Alors je marche. Et c’est ma panacée, mon échapatoire, mon ouverture sur la vie, ma thérapie et mon pied de nez à la maladie. J’ai tout fait en marchant. J’ai pleuré, grogné, hurlé en dedans. J’ai joui du soleil, de la pluie, du froid, du mouillé, du chaud. Je respire, je fais travailler mon coeur et mes poumons empoisonnés par les traitements. Je fais mentir mon oncologue qui me prédis tout le temps que je finirai bien par être trop crevé et souffrante pour pouvoir le faire. Je me donne des coups de pieds dans le derrière quand je déprime ou quand j’ai envie de rester écrasée au lieu de bouger. Je profite de mon petit boisé, de mon minuscule coin de nature pour me ressourcer. Je pense aux gens qui m’aiment à ce groupe si dense de famille et d’ami(e)s qui ne me lâchent pas, qui sont là, tout le temps présents, aimants et tendres. Je me lance des défis de marcher plus vite, de courir un petit 200 mètres. Parfois ma tête se vide et c’est magique car j’atteints quelque chose qui ressemble à la méditation.
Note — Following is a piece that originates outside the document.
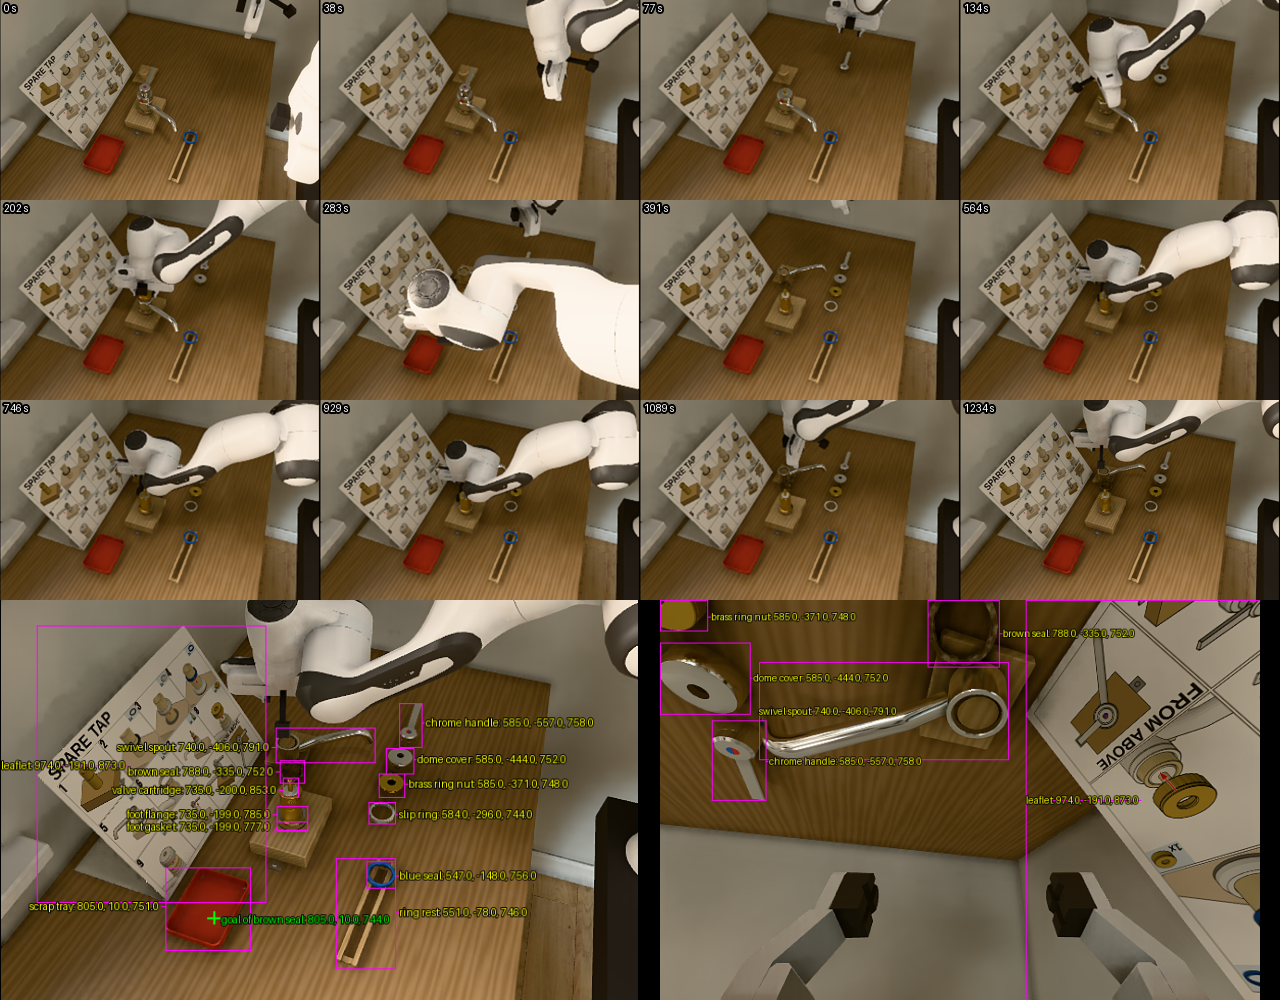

Ce sont des moments de bonheur parfait. Je réfléchis aussi sur ma vie, mes projets, mes valeurs sur ce que je ferais après. Parce qu’il est vrai que tout est bouleversé, il est vrai que tout est remis en perspective.
Alors je marche. Et pour le moment j’y trouve ce dont j’ai besoin. L’ultime crainte … que mon oncologue finisse par avoir raison et que je ne puisse plus marcher. Voilà pourquoi le traitement au taxotère, dont j’ai reçu la première dose il y a deux jours, me fait peur. Il pourrait me ralentir. Il va probablement me ralentir, même sûrement me ralentir. Est là est mon prochain pari. Me ralentir oui, m’arrêter non. C’est la promesse que je me fais, c’est la victoire que je compte remporter.